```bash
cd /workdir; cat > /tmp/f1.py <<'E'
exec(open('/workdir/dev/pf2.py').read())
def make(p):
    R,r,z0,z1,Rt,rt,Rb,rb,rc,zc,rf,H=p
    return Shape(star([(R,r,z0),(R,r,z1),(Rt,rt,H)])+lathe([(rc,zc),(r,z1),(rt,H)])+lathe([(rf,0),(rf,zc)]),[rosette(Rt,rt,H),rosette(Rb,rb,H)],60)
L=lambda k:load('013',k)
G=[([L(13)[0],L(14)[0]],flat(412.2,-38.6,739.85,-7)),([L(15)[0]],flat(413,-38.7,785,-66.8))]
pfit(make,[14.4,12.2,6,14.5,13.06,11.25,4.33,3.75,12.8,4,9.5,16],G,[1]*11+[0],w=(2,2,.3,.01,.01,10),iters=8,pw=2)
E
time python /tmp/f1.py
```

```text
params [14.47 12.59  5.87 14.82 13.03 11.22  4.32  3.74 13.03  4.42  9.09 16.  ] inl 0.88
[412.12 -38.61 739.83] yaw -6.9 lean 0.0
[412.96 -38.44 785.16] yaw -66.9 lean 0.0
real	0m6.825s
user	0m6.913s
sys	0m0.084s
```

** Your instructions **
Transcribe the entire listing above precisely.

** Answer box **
```bash
cd /workdir; cat > /tmp/f1.py <<'E'
exec(open('/workdir/dev/pf2.py').read())
def make(p):
    R,r,z0,z1,Rt,rt,Rb,rb,rc,zc,rf,H=p
    return Shape(star([(R,r,z0),(R,r,z1),(Rt,rt,H)])+lathe([(rc,zc),(r,z1),(rt,H)])+lathe([(rf,0),(rf,zc)]),[rosette(Rt,rt,H),rosette(Rb,rb,H)],60)
L=lambda k:load('013',k)
G=[([L(13)[0],L(14)[0]],flat(412.2,-38.6,739.85,-7)),([L(15)[0]],flat(413,-38.7,785,-66.8))]
pfit(make,[14.4,12.2,6,14.5,13.06,11.25,4.33,3.75,12.8,4,9.5,16],G,[1]*11+[0],w=(2,2,.3,.01,.01,10),iters=8,pw=2)
E
time python /tmp/f1.py
```

```text
params [14.47 12.59  5.87 14.82 13.03 11.22  4.32  3.74 13.03  4.42  9.09 16.  ] inl 0.88
[412.12 -38.61 739.83] yaw -6.9 lean 0.0
[412.96 -38.44 785.16] yaw -66.9 lean 0.0
real	0m6.825s
user	0m6.913s
sys	0m0.084s
```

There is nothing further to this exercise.